Zu seiner Beruhigung muß Accobran ihm wohl gesagt haben, daß wir viel zu sehr mit dem Mord an den drei Mädchen beschäftigt seien, um uns um die Goldmine zu kümmern. Die eingekerbte Leitersprosse war ein törichter Fehler, denn nun hatte mich Gob-nuid auf die Idee gebracht, eine Verbindung zwischen den Vorfällen zu suchen.«
Der Tanist stand schweigend da. Eadulfs Schwertspitze hielt ihn immer noch in Schach. Fidelma hatte einen Krieger herbeigewunken, der Gobnuid bewachte.

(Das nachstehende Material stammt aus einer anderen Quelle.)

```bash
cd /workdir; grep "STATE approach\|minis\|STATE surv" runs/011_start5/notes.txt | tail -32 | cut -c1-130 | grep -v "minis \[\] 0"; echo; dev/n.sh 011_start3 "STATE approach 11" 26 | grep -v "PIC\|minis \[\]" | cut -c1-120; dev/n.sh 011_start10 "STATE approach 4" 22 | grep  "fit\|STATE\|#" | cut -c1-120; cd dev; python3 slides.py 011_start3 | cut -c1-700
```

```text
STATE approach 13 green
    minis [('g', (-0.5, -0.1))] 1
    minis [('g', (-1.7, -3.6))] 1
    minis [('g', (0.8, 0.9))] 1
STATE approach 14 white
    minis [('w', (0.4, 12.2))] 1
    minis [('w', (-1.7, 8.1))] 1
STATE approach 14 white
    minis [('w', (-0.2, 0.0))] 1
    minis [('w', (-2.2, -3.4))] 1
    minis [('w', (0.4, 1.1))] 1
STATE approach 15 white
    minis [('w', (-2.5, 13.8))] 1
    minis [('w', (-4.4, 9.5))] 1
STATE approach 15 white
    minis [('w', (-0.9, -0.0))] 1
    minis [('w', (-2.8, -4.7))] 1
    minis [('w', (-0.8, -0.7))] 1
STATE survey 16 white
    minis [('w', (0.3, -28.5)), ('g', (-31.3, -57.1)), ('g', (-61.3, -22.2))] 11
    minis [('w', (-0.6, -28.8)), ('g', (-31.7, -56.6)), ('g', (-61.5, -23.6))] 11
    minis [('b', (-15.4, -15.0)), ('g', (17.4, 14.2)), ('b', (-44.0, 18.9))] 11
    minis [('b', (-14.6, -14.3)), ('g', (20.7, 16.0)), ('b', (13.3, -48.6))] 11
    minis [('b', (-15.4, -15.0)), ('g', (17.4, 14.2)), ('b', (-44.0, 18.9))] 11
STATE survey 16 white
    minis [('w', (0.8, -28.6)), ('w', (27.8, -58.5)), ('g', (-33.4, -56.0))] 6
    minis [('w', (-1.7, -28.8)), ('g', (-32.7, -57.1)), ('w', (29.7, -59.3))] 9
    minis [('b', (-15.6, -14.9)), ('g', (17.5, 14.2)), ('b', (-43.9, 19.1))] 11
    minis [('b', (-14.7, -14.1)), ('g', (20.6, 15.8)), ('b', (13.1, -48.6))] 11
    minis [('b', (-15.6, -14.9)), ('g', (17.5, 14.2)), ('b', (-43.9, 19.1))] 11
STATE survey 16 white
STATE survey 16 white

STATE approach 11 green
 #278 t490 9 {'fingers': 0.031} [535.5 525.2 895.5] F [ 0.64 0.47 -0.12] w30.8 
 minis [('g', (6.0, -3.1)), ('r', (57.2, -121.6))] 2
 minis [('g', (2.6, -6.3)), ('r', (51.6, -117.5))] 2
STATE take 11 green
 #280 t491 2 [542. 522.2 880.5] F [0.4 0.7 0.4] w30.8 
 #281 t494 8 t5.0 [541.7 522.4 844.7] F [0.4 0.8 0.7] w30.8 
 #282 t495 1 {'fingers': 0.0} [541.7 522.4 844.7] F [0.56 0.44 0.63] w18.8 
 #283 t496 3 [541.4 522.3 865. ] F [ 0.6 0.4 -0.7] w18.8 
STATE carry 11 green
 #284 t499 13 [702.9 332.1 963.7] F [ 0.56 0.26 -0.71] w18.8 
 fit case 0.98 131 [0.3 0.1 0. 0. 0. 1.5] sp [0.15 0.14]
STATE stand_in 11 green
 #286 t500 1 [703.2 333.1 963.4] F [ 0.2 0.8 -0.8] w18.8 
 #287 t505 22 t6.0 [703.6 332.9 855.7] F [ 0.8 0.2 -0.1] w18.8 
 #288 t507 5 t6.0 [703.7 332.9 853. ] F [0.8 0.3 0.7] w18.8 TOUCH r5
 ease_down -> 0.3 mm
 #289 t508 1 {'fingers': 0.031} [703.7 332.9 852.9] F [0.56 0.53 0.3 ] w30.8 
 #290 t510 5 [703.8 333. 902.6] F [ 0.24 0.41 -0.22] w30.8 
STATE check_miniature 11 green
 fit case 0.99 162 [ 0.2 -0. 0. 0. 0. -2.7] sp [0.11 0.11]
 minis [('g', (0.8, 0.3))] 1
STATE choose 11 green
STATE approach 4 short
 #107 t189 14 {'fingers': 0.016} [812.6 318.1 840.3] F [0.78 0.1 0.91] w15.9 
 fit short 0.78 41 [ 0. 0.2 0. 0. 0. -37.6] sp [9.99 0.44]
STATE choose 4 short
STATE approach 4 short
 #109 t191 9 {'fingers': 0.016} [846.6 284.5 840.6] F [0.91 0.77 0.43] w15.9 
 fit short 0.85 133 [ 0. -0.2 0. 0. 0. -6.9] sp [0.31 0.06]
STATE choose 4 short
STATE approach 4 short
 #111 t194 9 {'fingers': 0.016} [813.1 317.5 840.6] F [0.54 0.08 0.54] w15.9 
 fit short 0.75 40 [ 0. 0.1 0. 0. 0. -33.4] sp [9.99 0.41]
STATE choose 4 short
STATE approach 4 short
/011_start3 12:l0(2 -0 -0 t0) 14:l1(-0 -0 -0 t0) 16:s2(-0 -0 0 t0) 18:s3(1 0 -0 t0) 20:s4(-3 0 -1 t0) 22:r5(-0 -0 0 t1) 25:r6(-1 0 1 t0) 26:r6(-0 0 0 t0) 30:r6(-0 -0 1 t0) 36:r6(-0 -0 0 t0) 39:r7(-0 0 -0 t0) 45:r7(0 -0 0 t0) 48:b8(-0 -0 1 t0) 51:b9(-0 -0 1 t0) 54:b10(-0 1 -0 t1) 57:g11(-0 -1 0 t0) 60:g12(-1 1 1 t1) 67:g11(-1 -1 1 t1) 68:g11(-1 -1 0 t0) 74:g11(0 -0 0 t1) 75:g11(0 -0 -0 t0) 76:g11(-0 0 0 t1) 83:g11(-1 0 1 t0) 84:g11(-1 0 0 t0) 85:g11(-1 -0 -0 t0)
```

»Cousin Becc, dein Tanist hat dich schmählich betrogen und das Amt, das er bekleidet hat, entwürdigt. Habsucht! Wenn alle Sünden alt sein werden, wird die Habsucht immer noch jung sein. Sie ist das älteste und stärkste Motiv für Verbrechen.«
»Müssen wir nun auch davon ausgehen, daß Accobran und seine Kumpane für die Ermordung der drei Mädchen verantwortlich sind?« fragte Becc. »Hatten sie sein Geheimnis entdeckt, und mußten sie sterben, damit sie für immer schwiegen?«
Fidelma verneinte. »In diesem Fall hatte Lesren mit seinen Anschuldigungen recht.«
Da sprang Gabran von seinem Platz auf und wollte sich durch die Menge zur Tür durchkämpfen. Zwei Männer hielten ihn schließlich fest. Finmed, Gabrans Mutter, weinte verzweifelt.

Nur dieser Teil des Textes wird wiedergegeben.